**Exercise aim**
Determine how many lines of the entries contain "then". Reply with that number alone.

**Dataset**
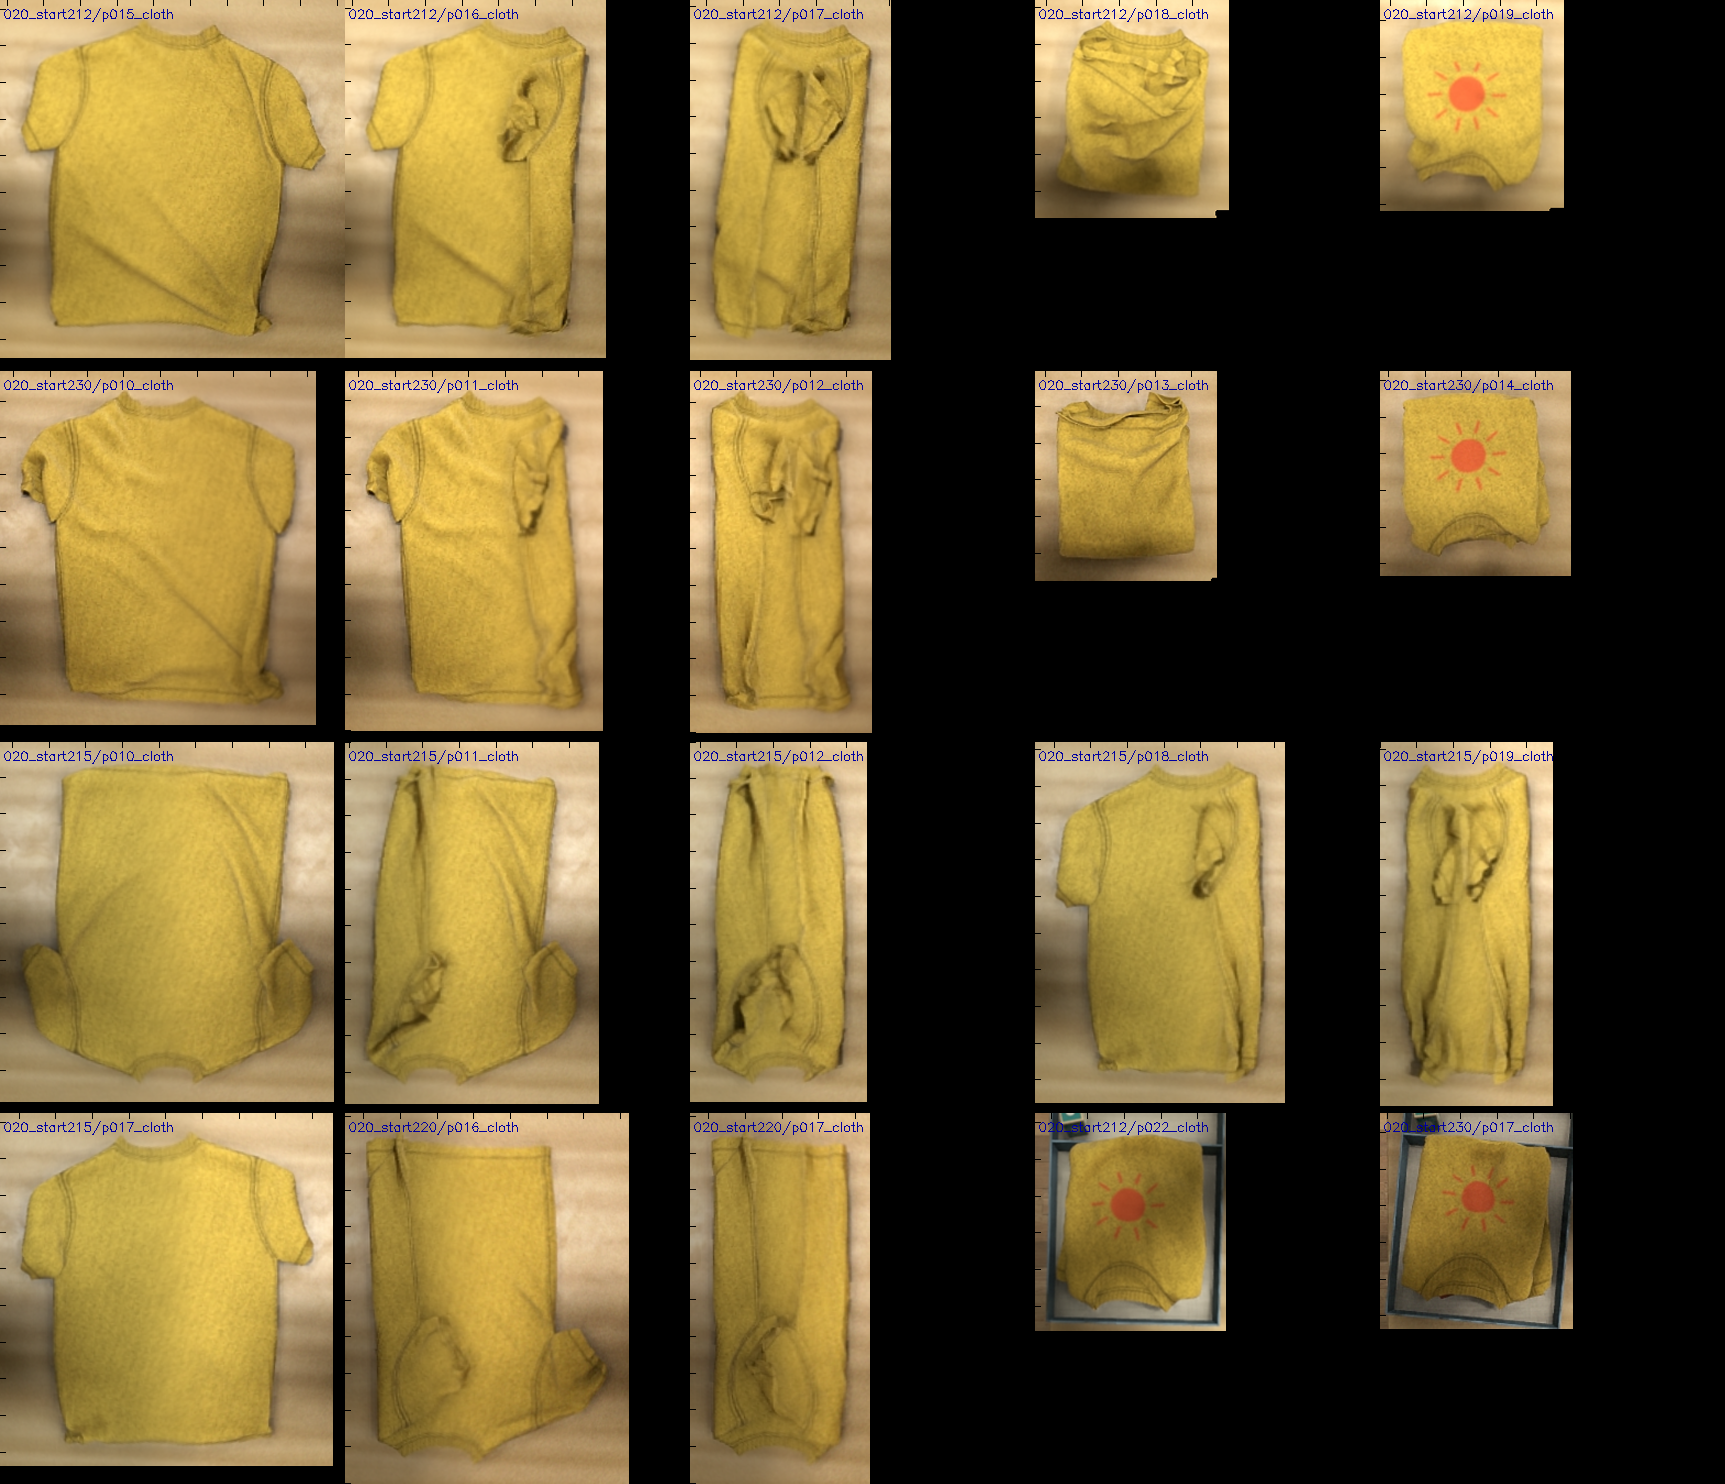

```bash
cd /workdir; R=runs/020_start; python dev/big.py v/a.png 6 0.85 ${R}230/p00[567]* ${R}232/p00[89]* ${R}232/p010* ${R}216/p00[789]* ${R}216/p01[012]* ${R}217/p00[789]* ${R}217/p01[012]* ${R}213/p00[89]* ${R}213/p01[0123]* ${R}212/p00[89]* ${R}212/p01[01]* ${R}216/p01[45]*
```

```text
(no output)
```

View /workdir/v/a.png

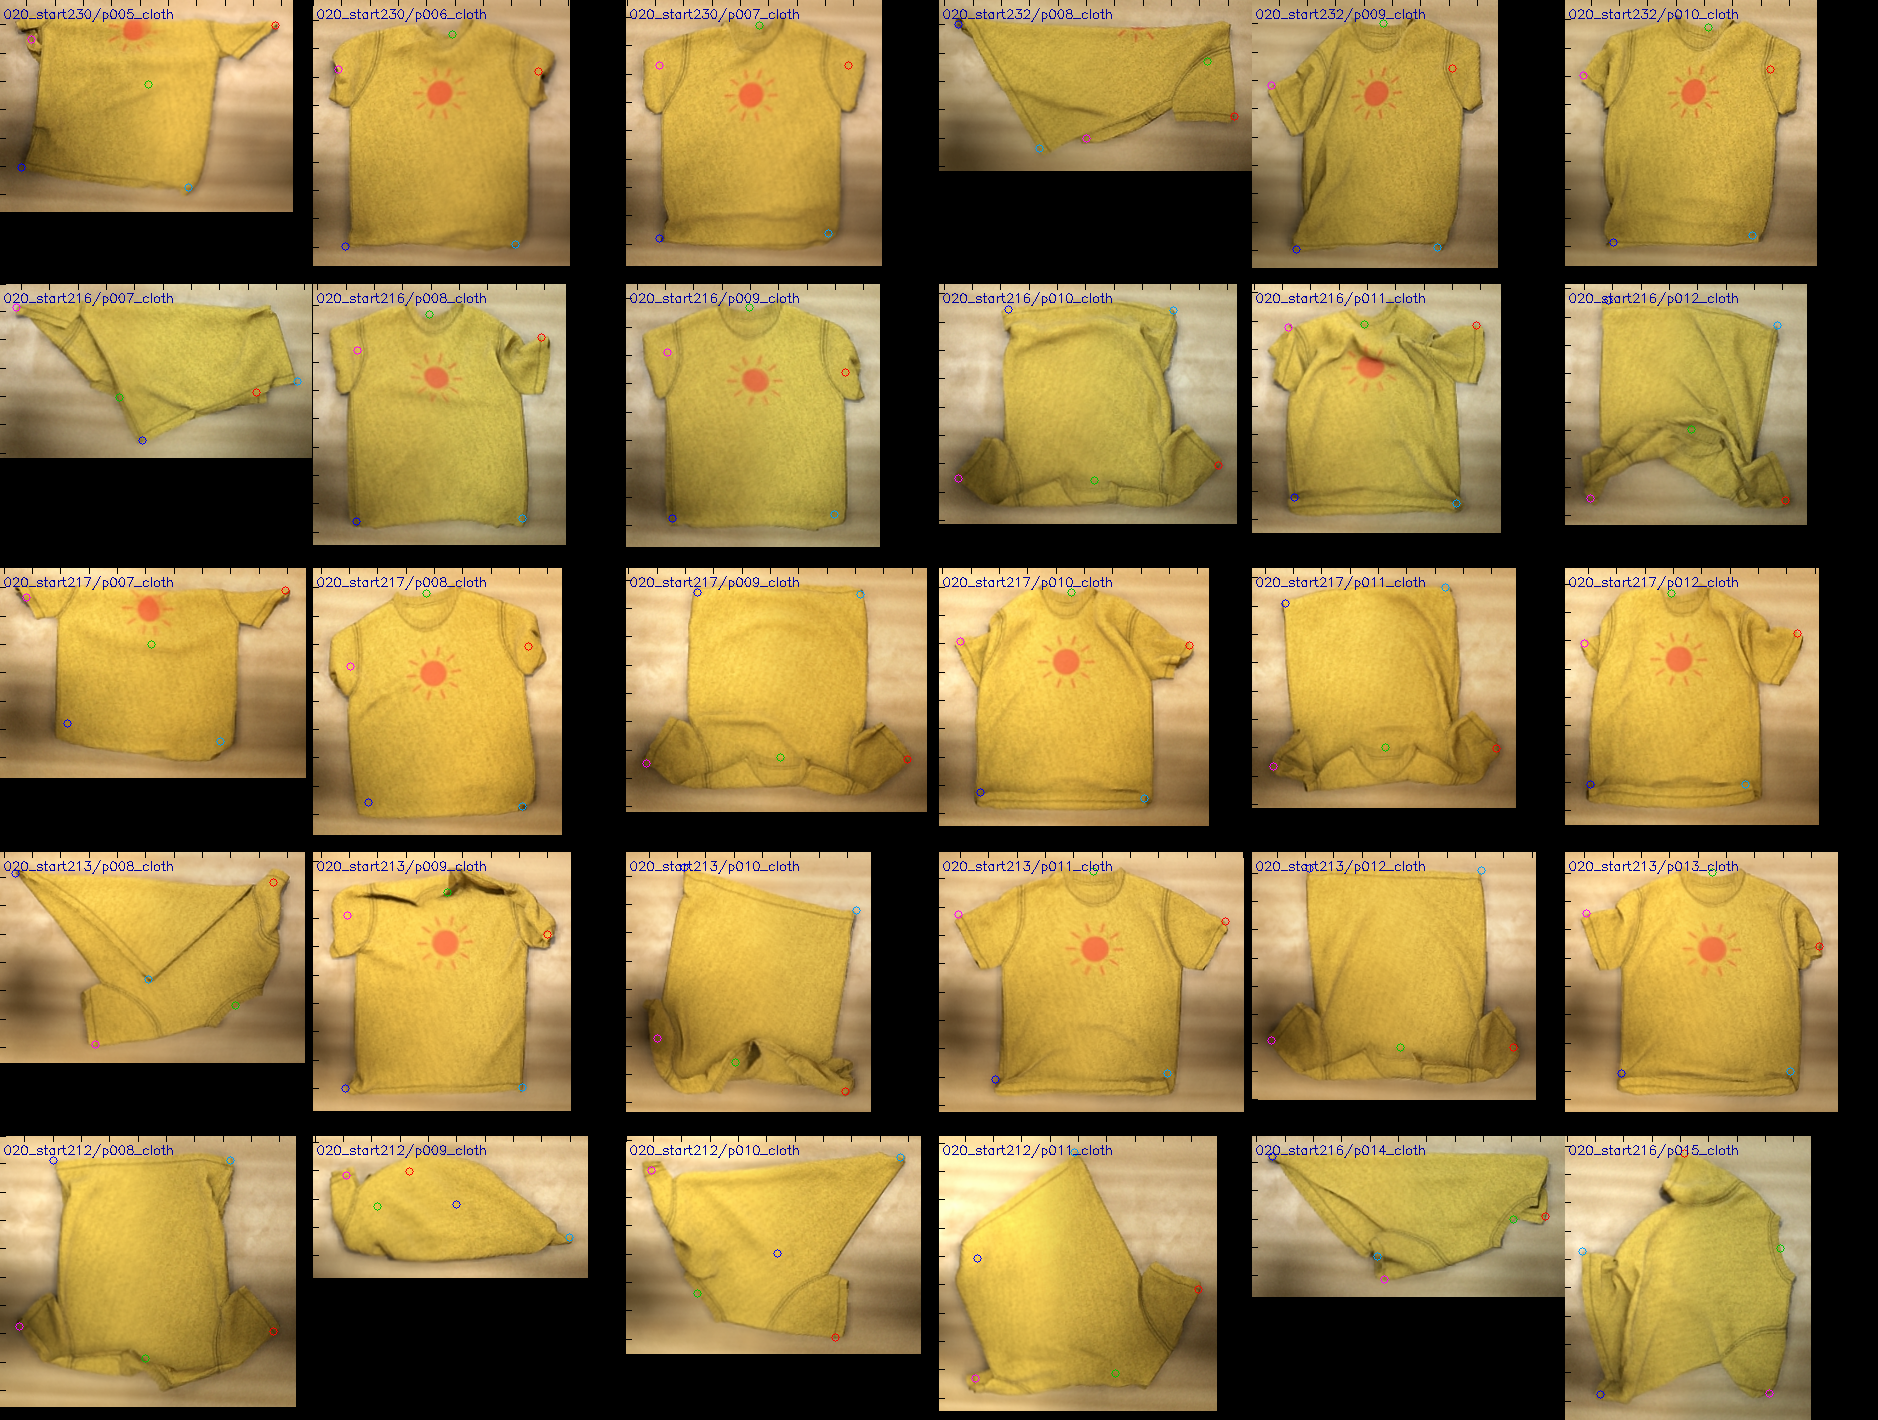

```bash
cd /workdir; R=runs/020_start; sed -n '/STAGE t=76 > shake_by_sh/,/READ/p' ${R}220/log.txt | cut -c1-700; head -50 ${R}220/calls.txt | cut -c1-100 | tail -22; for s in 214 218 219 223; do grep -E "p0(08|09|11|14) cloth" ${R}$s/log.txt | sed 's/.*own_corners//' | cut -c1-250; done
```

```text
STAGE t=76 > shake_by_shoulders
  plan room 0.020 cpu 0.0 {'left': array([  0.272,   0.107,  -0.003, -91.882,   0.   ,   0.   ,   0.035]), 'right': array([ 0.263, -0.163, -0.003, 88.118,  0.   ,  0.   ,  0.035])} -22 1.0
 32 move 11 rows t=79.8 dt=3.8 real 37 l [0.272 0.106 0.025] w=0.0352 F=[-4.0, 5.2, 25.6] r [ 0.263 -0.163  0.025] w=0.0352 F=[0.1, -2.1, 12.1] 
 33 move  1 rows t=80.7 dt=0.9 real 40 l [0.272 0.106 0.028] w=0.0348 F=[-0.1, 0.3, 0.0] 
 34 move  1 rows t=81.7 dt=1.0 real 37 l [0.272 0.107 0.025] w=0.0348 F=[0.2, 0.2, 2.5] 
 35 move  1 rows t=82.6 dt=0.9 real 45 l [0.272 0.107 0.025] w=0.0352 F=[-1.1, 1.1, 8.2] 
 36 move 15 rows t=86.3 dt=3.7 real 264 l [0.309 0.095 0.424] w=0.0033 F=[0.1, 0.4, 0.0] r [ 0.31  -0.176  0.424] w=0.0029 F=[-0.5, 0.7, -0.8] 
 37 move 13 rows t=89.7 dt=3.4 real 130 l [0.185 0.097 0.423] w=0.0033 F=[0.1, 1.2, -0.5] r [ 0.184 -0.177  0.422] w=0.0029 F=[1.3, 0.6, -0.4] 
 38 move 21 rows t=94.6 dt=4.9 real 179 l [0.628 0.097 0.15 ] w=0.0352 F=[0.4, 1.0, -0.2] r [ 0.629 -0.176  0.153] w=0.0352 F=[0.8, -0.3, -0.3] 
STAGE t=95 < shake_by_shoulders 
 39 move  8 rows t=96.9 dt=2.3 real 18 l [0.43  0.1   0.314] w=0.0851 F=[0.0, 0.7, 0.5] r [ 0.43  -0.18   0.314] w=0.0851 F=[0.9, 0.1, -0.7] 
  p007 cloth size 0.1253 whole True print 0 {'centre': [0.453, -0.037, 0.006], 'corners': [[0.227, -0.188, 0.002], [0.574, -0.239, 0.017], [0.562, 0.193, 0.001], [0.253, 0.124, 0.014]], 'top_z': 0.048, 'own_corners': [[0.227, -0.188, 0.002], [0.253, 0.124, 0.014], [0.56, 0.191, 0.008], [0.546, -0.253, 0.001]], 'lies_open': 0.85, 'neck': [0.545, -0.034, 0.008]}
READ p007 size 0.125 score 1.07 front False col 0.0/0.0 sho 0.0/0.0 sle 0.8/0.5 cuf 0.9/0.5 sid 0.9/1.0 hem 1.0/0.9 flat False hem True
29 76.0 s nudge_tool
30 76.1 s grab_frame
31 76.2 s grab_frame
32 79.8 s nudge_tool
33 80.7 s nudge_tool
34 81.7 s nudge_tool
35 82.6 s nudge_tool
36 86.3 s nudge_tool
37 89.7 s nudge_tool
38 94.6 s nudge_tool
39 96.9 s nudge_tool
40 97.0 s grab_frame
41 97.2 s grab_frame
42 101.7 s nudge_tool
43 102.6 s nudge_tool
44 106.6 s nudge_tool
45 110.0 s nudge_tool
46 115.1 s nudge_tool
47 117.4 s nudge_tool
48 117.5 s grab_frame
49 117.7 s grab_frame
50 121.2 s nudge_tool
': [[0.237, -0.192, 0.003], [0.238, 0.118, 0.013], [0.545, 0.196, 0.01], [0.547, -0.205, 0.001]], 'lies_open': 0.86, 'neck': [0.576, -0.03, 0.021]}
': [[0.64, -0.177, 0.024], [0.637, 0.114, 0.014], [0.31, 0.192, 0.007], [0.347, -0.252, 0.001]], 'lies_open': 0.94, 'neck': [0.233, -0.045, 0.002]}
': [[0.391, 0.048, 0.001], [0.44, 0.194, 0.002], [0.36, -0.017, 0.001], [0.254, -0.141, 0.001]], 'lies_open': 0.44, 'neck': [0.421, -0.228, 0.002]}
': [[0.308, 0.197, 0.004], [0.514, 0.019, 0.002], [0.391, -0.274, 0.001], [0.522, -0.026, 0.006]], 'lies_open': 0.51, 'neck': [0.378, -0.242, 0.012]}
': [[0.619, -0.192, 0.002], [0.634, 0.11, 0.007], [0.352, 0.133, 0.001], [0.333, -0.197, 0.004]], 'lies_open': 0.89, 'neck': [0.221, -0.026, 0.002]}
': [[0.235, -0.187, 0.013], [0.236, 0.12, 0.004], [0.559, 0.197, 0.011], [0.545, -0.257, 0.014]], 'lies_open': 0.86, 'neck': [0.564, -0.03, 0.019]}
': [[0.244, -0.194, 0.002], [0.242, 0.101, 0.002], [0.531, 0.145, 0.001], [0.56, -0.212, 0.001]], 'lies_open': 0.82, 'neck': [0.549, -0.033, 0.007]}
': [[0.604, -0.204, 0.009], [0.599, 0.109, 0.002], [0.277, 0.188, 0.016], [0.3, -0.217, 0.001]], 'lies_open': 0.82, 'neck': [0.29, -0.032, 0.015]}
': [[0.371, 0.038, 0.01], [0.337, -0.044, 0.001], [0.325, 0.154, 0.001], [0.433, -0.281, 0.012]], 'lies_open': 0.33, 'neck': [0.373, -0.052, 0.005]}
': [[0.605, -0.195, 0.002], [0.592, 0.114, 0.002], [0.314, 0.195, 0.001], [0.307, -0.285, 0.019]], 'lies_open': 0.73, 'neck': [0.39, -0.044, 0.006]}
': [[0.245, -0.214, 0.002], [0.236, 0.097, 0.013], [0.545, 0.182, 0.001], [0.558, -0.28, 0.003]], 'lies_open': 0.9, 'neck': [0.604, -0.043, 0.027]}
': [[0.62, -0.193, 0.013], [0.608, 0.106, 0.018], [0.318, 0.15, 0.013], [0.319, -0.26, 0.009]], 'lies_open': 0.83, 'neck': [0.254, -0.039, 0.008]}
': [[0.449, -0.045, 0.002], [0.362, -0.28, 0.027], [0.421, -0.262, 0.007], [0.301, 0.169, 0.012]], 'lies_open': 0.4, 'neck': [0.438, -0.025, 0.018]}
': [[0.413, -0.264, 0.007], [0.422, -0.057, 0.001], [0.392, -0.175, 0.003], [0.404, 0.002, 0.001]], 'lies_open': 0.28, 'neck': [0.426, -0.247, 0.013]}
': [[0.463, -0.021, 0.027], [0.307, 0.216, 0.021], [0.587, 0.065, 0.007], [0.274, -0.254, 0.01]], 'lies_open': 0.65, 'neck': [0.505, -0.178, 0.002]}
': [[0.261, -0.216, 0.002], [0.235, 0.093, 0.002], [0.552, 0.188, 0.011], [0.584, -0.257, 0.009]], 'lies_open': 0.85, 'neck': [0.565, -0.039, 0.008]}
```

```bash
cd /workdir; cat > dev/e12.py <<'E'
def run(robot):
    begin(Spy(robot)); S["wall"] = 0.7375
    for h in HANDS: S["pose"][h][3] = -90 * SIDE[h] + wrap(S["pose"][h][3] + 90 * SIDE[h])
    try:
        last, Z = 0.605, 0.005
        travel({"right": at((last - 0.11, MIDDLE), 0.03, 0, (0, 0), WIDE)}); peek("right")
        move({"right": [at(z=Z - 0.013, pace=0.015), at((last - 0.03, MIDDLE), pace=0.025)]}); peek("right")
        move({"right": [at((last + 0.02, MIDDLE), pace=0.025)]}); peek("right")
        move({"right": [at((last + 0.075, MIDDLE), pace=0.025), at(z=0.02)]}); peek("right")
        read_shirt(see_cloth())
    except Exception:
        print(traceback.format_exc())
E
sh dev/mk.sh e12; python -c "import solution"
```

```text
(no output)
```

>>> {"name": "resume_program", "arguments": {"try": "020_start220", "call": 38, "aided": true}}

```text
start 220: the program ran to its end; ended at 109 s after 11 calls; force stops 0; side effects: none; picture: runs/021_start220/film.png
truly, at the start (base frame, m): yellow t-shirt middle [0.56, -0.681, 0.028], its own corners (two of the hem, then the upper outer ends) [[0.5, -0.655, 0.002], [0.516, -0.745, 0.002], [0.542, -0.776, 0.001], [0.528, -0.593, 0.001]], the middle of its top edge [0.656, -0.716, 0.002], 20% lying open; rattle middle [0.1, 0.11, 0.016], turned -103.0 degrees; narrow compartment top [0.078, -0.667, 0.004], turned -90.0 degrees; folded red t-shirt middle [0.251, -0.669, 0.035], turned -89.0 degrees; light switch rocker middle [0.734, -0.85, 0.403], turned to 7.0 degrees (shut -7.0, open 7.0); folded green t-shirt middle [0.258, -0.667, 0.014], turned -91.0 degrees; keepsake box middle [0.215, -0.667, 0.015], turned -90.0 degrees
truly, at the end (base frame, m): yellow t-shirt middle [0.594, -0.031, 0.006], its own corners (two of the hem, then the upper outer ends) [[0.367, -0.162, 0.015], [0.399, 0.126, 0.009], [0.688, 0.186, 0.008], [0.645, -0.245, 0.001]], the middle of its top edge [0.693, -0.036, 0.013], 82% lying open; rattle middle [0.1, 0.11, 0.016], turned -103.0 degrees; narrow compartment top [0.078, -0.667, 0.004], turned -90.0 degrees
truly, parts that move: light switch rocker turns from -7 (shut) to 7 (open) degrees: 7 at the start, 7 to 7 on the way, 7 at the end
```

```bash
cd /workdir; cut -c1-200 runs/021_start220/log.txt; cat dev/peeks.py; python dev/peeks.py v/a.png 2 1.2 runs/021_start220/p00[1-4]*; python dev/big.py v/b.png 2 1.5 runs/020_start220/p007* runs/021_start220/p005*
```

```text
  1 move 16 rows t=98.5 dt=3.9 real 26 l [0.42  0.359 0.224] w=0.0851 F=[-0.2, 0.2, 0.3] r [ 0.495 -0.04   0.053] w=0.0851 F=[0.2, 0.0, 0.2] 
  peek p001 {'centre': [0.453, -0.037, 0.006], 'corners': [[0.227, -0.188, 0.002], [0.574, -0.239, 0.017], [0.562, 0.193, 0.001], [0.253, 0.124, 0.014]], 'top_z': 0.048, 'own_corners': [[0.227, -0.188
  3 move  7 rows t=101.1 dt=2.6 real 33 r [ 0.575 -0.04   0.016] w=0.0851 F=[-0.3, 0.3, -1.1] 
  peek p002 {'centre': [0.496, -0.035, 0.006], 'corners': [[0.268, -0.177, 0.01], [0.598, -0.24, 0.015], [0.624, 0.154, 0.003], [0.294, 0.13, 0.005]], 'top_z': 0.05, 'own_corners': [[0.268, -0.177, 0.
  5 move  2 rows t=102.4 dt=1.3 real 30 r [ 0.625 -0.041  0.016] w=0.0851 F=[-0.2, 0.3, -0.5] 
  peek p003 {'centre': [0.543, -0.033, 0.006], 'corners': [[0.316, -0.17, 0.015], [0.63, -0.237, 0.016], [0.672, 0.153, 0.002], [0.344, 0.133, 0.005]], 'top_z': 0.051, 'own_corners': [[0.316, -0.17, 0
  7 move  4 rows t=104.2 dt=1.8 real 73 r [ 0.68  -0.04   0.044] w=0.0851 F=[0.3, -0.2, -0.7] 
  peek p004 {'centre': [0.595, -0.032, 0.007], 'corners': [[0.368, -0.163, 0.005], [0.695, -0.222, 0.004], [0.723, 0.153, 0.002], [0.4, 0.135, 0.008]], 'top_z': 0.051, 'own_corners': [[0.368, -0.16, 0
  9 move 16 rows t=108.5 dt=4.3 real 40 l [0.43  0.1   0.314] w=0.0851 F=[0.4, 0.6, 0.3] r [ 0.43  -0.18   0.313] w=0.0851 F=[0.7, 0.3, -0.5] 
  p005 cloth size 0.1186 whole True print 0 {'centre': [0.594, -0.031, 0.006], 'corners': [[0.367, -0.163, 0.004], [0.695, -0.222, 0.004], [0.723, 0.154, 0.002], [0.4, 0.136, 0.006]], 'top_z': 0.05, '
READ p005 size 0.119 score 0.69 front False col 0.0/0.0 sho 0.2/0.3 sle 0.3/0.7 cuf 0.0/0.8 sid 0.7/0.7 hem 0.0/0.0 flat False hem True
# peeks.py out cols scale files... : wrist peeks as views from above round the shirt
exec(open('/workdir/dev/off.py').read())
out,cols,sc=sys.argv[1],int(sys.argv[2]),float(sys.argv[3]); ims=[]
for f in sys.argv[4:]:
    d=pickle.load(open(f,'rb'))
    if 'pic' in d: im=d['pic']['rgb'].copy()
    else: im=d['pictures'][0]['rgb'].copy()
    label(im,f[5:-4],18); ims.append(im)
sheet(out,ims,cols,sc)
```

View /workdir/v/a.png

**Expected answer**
2